Wednesday, 5 March 2014

11 Things Every Change-Maker Must Know


There’s something about me that makes me attractive to the third sector. Or maybe it’s the other way round. I’ve given up trying to understand it, it is just the way it is... If I were to charge for all the free project management services I render to businesses in that sector, I would buy a Volkswagen Touareg every year.  True talk!

While I find the business of doing good and making the world a better place attractive and very fulfilling, visionaries of these businesses have a lot of growing up to do. Below I have captured 11 key areas change-makers must know. Some tough love but you know I mean well don’t you?

  1. There’s Nothing New Under The Sun: So you want to teach rural children how to read using games. Fantastic. Quite original. Or not. Someone else may have done that already. Maybe not exactly the way you intend to but trust me, it most likely has been done somewhere on this planet. I’m not trying to dampen your spirit, I’m trying to save you time and money. Before you think your idea is the best thing since Agege bread, do your research. Find people who have done what you want to do. Reach out, learn, share resources; collaborate. Enough of the silo interventions all trying to tackle the same problem. It’s ineffective and costly.

  1. Change Starts With You: While you advocate for total eradication of corruption in all arms of government, watch it. A 1 million naira cheque may be all it takes to get you to sing a different tune. The greatest obstacle to change you will face is you. Self-mastery is never fully achieved and that makes your humanity a perpetual problem. Do not put yourself on a pedestal that may become too uncomfortable to stand on. Clean house first, then tell everyone else how to do it. That is  how it should work.

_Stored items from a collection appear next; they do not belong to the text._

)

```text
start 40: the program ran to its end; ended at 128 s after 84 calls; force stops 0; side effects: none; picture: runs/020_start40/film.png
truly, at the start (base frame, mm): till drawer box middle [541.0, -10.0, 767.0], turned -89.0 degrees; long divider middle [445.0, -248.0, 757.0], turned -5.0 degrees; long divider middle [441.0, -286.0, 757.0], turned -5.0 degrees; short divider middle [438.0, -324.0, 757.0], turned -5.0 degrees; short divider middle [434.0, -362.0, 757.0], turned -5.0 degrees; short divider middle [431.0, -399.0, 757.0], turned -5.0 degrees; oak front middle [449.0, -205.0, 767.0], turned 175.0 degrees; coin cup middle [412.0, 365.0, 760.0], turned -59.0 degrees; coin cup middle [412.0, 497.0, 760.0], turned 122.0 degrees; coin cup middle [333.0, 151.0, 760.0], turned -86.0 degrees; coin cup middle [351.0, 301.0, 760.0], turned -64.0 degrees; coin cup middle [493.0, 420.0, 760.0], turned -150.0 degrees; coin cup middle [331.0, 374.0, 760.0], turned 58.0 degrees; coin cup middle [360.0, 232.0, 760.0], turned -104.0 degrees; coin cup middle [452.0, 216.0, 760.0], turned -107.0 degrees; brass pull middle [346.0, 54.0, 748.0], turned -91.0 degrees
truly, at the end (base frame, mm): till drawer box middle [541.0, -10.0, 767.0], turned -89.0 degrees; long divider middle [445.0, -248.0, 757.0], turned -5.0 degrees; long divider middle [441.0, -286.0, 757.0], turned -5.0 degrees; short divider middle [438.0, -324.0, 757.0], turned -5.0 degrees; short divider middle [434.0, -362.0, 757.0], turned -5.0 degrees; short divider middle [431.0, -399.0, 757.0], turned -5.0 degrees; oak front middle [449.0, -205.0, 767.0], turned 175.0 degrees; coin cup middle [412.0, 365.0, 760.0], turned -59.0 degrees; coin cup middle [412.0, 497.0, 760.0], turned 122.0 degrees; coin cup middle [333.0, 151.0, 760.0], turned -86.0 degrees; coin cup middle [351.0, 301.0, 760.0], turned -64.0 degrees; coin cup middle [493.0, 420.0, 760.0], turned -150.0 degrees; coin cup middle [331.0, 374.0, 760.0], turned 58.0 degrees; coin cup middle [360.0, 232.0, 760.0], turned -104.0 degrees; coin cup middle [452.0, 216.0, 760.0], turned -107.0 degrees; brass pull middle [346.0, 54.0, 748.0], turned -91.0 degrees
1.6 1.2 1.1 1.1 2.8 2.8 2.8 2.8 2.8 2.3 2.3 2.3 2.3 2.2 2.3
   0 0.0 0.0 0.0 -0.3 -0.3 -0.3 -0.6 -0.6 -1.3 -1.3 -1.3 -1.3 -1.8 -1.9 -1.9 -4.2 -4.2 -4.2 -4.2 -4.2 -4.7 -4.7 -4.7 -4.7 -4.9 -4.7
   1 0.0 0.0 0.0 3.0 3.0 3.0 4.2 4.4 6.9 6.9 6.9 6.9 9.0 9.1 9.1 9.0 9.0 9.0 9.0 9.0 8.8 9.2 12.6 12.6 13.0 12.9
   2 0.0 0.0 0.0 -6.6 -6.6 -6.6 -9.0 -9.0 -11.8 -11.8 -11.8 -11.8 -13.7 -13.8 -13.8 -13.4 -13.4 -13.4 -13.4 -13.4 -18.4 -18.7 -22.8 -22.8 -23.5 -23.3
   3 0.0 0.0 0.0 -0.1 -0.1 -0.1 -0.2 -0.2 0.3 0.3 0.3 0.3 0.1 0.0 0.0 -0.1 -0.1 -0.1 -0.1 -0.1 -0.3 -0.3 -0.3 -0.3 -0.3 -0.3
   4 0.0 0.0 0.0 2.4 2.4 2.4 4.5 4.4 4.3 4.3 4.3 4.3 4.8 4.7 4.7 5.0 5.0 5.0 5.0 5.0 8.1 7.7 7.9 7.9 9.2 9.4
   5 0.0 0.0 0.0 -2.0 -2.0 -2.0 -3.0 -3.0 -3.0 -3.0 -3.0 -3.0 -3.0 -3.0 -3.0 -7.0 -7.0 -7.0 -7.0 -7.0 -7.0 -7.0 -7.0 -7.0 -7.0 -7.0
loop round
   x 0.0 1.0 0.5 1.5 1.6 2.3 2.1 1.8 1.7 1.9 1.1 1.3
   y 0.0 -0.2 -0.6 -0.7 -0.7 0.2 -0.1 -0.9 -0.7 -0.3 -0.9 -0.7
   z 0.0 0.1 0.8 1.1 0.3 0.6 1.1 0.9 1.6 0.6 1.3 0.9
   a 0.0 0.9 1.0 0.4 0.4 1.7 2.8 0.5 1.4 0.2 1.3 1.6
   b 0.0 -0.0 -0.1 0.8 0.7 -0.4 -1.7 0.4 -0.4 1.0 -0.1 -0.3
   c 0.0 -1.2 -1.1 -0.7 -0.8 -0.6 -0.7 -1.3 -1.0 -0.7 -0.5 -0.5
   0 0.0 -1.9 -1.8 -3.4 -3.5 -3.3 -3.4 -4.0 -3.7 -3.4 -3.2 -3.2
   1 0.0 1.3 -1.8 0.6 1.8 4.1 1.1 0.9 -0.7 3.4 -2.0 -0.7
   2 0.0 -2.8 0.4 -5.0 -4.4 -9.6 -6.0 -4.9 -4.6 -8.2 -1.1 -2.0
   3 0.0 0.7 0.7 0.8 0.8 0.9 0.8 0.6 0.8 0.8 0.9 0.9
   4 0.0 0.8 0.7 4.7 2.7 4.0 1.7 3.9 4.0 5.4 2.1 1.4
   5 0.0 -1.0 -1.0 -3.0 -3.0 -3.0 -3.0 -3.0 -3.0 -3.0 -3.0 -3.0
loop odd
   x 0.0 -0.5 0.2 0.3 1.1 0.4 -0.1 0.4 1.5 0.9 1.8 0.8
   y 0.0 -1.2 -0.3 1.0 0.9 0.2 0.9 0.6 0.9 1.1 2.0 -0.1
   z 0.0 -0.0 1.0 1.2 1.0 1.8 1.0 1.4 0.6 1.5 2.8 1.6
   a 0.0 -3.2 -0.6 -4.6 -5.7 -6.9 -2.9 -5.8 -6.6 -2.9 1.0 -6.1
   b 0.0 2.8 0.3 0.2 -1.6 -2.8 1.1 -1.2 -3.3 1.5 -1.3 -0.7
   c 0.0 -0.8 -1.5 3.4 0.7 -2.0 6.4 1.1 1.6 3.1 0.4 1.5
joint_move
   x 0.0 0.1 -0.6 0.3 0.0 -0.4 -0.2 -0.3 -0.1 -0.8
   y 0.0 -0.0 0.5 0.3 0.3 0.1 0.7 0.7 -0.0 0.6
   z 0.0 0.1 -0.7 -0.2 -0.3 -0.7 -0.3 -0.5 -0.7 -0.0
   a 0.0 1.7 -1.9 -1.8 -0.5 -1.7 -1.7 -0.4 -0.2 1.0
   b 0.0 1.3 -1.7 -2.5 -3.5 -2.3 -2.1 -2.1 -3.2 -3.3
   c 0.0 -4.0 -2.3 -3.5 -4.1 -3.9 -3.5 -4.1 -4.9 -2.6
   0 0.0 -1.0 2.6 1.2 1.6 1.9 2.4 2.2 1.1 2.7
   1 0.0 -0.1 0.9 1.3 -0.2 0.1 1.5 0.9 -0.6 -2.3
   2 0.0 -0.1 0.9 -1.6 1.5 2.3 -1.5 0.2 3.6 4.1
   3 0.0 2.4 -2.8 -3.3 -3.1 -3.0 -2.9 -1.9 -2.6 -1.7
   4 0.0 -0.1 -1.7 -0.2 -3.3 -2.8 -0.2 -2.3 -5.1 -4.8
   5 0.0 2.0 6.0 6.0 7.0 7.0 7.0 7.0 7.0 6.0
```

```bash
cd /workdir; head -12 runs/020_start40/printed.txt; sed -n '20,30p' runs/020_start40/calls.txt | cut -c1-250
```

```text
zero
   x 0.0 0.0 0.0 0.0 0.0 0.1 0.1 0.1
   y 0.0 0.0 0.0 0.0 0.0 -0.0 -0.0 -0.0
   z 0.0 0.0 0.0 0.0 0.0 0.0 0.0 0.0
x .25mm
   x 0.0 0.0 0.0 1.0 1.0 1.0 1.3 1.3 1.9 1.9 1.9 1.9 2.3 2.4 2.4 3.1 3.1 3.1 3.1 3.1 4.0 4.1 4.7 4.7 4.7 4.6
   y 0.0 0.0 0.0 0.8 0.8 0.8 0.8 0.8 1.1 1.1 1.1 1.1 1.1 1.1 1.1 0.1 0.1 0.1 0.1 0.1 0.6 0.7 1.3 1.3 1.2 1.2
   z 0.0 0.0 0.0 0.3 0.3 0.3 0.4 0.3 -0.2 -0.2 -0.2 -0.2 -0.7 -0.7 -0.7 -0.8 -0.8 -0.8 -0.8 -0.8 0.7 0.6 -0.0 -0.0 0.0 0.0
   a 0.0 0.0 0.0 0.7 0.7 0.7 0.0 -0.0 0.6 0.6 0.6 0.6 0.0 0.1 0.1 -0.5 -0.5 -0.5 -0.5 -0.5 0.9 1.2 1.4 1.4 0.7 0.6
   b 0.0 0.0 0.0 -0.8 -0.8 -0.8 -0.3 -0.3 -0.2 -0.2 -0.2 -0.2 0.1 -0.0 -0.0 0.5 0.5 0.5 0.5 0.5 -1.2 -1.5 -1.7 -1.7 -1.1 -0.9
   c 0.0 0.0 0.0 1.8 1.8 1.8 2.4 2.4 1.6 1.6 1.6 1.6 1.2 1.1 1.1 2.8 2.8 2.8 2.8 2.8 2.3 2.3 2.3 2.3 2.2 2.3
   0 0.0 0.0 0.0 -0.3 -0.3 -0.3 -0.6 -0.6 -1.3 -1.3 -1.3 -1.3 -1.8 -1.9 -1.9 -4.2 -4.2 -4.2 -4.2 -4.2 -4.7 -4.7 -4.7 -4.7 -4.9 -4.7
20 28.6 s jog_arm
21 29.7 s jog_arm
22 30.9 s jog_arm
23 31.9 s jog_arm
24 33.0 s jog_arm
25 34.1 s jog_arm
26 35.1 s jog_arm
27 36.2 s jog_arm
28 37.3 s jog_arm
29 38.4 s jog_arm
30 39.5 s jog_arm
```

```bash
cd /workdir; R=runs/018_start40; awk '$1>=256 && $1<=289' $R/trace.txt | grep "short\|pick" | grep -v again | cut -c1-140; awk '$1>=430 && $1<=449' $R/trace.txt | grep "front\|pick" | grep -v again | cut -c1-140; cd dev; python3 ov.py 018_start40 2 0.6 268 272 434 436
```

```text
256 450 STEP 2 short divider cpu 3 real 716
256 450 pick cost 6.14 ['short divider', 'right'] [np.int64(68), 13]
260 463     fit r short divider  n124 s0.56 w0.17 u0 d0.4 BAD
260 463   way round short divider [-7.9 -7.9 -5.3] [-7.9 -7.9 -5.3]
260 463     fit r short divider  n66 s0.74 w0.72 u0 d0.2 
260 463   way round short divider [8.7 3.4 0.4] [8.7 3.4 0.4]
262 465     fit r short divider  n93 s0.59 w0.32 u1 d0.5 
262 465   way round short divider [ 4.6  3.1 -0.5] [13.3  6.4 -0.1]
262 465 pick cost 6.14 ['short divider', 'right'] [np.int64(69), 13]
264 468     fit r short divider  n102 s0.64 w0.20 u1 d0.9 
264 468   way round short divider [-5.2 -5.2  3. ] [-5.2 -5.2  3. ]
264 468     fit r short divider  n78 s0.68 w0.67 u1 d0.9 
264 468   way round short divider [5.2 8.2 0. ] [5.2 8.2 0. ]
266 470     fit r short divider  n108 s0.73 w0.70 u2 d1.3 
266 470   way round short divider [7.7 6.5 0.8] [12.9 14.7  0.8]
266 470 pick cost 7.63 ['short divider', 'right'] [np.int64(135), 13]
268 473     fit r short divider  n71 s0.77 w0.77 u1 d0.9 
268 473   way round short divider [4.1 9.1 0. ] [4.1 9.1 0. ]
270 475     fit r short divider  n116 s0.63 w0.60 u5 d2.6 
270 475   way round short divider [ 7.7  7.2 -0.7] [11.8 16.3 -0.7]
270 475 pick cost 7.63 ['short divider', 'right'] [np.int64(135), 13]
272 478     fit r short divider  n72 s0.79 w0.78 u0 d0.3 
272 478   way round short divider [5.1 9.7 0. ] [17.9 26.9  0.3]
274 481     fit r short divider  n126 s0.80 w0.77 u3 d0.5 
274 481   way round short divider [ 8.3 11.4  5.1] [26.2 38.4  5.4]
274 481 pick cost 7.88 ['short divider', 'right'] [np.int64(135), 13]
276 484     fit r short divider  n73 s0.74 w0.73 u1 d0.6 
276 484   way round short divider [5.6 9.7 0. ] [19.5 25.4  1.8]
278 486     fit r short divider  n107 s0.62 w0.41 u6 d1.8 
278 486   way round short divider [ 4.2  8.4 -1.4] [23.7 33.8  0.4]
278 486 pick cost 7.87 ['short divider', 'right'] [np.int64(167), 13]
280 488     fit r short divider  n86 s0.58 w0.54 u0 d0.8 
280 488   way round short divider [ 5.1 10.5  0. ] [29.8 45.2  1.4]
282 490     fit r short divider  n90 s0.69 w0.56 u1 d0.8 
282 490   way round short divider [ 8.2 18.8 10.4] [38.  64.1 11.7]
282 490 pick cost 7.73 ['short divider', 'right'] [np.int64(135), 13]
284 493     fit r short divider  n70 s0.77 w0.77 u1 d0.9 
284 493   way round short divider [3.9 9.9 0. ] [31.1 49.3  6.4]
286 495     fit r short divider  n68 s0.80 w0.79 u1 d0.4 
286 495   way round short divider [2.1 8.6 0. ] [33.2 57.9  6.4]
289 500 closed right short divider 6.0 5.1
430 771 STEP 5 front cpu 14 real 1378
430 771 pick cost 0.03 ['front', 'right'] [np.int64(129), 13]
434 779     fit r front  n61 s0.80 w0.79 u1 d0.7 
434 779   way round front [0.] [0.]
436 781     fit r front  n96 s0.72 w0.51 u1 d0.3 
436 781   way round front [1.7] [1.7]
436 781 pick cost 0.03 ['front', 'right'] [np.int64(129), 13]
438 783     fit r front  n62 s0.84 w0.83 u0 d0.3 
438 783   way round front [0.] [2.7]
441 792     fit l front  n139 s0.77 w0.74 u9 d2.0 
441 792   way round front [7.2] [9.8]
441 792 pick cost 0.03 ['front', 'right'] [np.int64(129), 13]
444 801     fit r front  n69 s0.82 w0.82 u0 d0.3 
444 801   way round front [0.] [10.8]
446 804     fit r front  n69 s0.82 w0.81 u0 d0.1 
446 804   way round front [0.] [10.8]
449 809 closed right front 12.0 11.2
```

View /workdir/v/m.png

  1. There’s No Free Lunch: Its okay that you’re chasing grants like Usain Bolt runs towards a finish line. But while you do that, try not to forget that someone somewhere is supplying the funds you never have to repay. Ensure your values align with the donor so you don’t have a project MKUltra situation on your hands in the future. Mistakes like that can be quite heavy on the conscience.

  1. Think Like A Businessman: What value does your idea add to the society? What problem does it solve? What makes it better than other products or services out there? Can your business survive without grants      and donations? Do you have the needed structure to support you? In other words, is your business model sustainable? I mean…will you still be around 10 years from now?

  1. The Government Is Not The Enemy: It’s okay if you believe the government is Illuminati and Freemason and driving a New World Order and as a result, must not be touched with a 50 ft. pole. It’s okay. But you see, the implication of your rigid posture is that you have inadvertently positioned yourself as anti-government. Unfortunately, change without the government is like building a house on quicksand. Without the buy-in of such a critical stakeholder, you will find it difficult to institutionalize change, even if you achieve it. Think the Egyptian and Arab springs. Think Syria… While there seem to be short-term gains, the long-term situation can be described in one word: Chaos.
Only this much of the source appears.